He led them to the right place, and the missing hamper was there. “The labels must have been torn off by accident, madam,” Lisa said. “I saw the way the porters just toss things about. Disgraceful, it is.”
“But both labels have come off—and they’ve been ripped off,” said Jane, examining the hamper. “There are just scraps of them left, and look! Someone’s splashed something over the place where Francis painted my name. It’s been covered over by—well, it looks like ink.”
“Is there someone at court who doesn’t like you, Mistress Sweetwater?” Carew asked, quite seriously.
“It’s a woman, if so,” said Lisa. “This is what spiteful women do. And I can put a name to the hussy, as well!”
“Leave it,” said Jane. “Let’s just take the hamper to the dormitory and not speak of this. I’ve got my property back. Master Carew, I must thank you for your help.”
“I’m always willing to assist a young lady in distress,” Carew said. He added suddenly and cryptically, “Remember that. Especially if there is spitefulness about.”
He left them before Jane could ask him what he meant. She asked Lisa instead, as they were carrying the hamper into the empty dormitory. “I don’t understand,” she said in puzzlement.
“I do,” said Lisa. “And I can put a name to the girl who did it.”
“Who?”
Lisa opened her mouth to reply, but closed it as the door opened and Dorothy came in with her tirewoman Madge. “So you found your things after all,” said Dorothy rudely. “You ought to take more care with your labels. Fancy gluing them on so feebly that they just fall off.”

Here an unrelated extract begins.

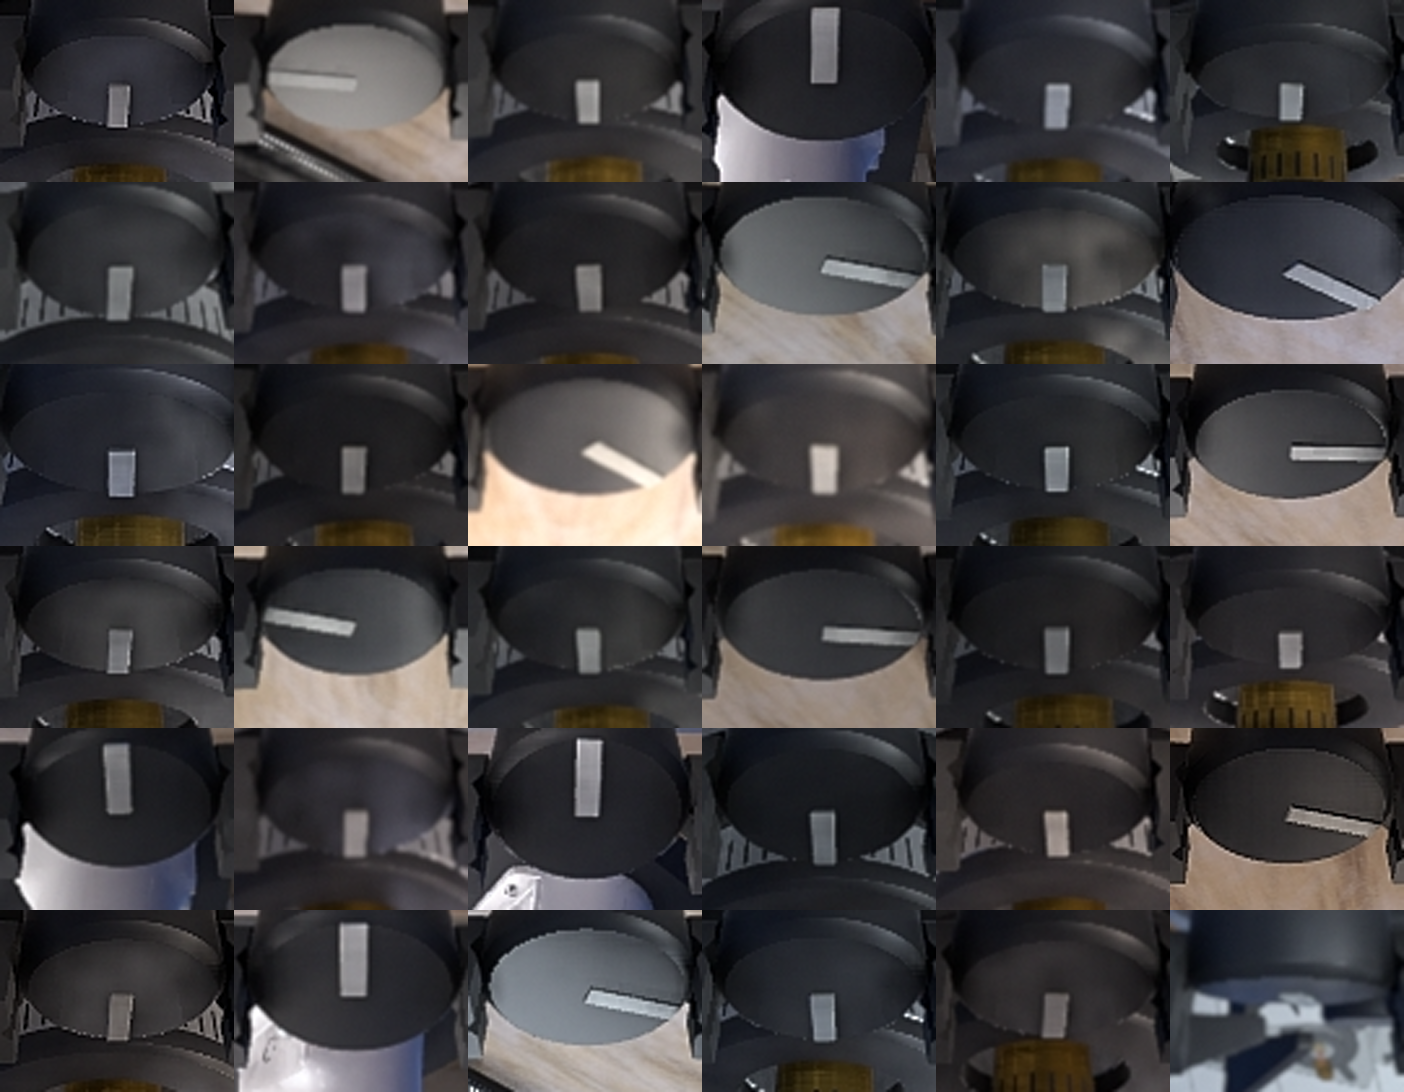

Madge, who was very partisan as far as her young mistress was concerned, turned away quickly, but not quickly enough to hide a sly, smug smile. Jane looked at Lisa, who nodded.
“Start the unpacking,” said Jane, and turned grimly to face Dorothy.
“I took every care. Most people tie their labels on, so how did you know I used glue? I didn’t announce it and you weren’t in the room when I was sticking them on. They were wrenched off deliberately and where my name was painted on the wicker, someone has blanked it out with ink. Now, I wonder who did that?”
Dorothy coloured but tossed her head. “It wasn’t me, if that’s what you mean.”
“No?”
“Oh, don’t put on such righteous, haughty airs! Just because the king and Master Carew both dance with you…”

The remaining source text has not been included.